Привратник побежал к полуворотам, уперся в них руками, поднатужился, отодвинул сетку в сторону.

— Вот так! — похвалил его Неваляйкин. — Между прочим, привратник — это тот, кто любит приврать. Ха-ха! — рассмеялся он своей остроте и сунул усатому стражу через открытое окно новенький рубль с олимпийской символикой. Шоферу сказал: — К парадному!

Щедро расплатившись с таксистом, Неваляйкин махнул ему небрежно на прощанье и не торопился идти в свои апартаменты. Подбоченясь, с видом хозяина, приехавшего домой после долгой отлучки, он с высоты крыльца не спеша огляделся по сторонам.

В Доме недавно закончился завтрак, и почти все его обитатели уже были на пляже. Во дворе на скамейках в тени сидело лишь несколько человек, которым море и солнце почему-либо были противопоказаны, да редкие заспанные фигуры выскакивали из-за стеклянных дверей и, как угорелые, устремлялись к морю. Но, увидев Неваляйкина, невольно останавливались: Эразм был неотразим: яркий, как кенар в свадебную пору.

В лимонно-желтых штиблетах на толстой белой подошве, в потертых узких джинсах, подпоясанных широченным в две пряжки ремнем, в желтой, под цвет штиблетам, рубахе, изрисованной и исписанной вдоль и поперек аэрозольными баллонами и английским текстом, в большой ковбойской шляпе, он стоял как изваяние, как символ диких прерий. На бедре, где должен был болтаться красавец кольт, у Неваляйкина была приторочена форсетка из добротной кожи.

Особого внимания заслуживала его жилетка, надетая поверх рубахи! Короткая, она едва прикрывала Неваляйкину лопатки. Полы ее не застегивались, они лишь еле-еле выглядывали из-под мышек.
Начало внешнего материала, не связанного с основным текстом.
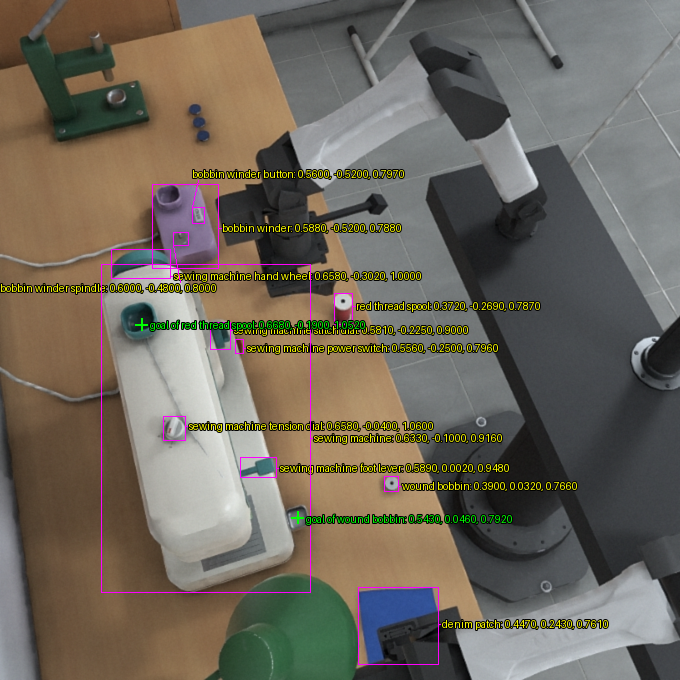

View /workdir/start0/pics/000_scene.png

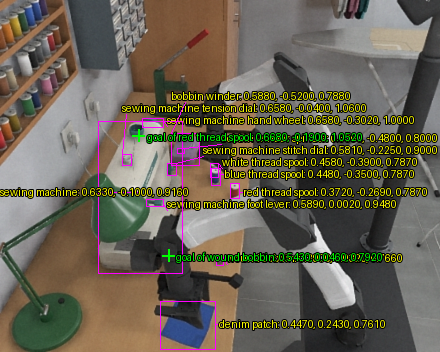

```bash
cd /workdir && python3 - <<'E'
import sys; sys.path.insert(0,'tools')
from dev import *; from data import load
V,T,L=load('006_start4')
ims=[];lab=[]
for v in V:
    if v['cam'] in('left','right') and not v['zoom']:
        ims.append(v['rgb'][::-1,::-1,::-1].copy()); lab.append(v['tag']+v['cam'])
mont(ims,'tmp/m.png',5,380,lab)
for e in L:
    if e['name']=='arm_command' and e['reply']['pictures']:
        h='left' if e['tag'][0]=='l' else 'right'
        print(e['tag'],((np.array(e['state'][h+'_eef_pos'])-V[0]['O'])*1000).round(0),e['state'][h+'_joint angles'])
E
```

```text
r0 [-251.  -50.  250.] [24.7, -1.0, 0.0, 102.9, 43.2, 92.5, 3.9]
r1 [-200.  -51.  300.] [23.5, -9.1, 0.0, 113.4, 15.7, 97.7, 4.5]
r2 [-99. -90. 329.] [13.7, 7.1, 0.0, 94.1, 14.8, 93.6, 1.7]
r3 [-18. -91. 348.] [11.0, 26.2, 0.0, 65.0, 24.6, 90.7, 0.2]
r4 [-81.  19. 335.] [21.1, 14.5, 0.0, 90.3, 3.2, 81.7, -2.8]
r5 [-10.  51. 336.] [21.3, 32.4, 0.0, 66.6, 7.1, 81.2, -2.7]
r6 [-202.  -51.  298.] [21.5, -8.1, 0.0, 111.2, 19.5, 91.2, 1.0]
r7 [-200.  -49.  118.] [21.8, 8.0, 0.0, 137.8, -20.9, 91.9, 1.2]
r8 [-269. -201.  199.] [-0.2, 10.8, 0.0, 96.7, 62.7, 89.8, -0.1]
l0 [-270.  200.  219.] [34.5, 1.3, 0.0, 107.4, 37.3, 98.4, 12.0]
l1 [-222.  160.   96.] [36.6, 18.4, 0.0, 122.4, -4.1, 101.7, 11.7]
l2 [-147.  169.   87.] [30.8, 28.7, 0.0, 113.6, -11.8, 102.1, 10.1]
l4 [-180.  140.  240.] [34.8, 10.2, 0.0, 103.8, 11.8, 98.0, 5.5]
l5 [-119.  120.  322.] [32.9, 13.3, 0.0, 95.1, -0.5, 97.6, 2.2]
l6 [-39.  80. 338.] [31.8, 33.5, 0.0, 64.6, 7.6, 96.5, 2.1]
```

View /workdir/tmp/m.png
Без воротника, с короткими рукавами — не жилетка, а скорее распашонка с плеча младенца.

Густая, волнистая грива волос водопадом ниспадала на ворот рубахи, пышные бакенбарды серебрились редкой сединой.

Рубаха его была расстегнута до пупа, и все могли любоваться неваляйкинской грудью, заросшей, как у породистого барана, черной курчавой шерстью.

Эразм обвел орлиным взглядом отдыхающих и, не встретив никого из знакомых, гордо вздернул голову, подхватил свой багаж и легко понес его в вестибюль.

Там у стойки администратора стояла толпа, но, увидев Неваляйкина, невольно расступилась. Дежурная, изобразив подобострастную улыбку, кинулась к приезжему, залопотав приветственные слова по-английски.

Эразм улыбнулся и деликатно перебил ее:

— Говорите, пожалуйста, по-русски, я понимаю. По-американски я и дома наговорюсь, — и он достал из форсетки свою путевку.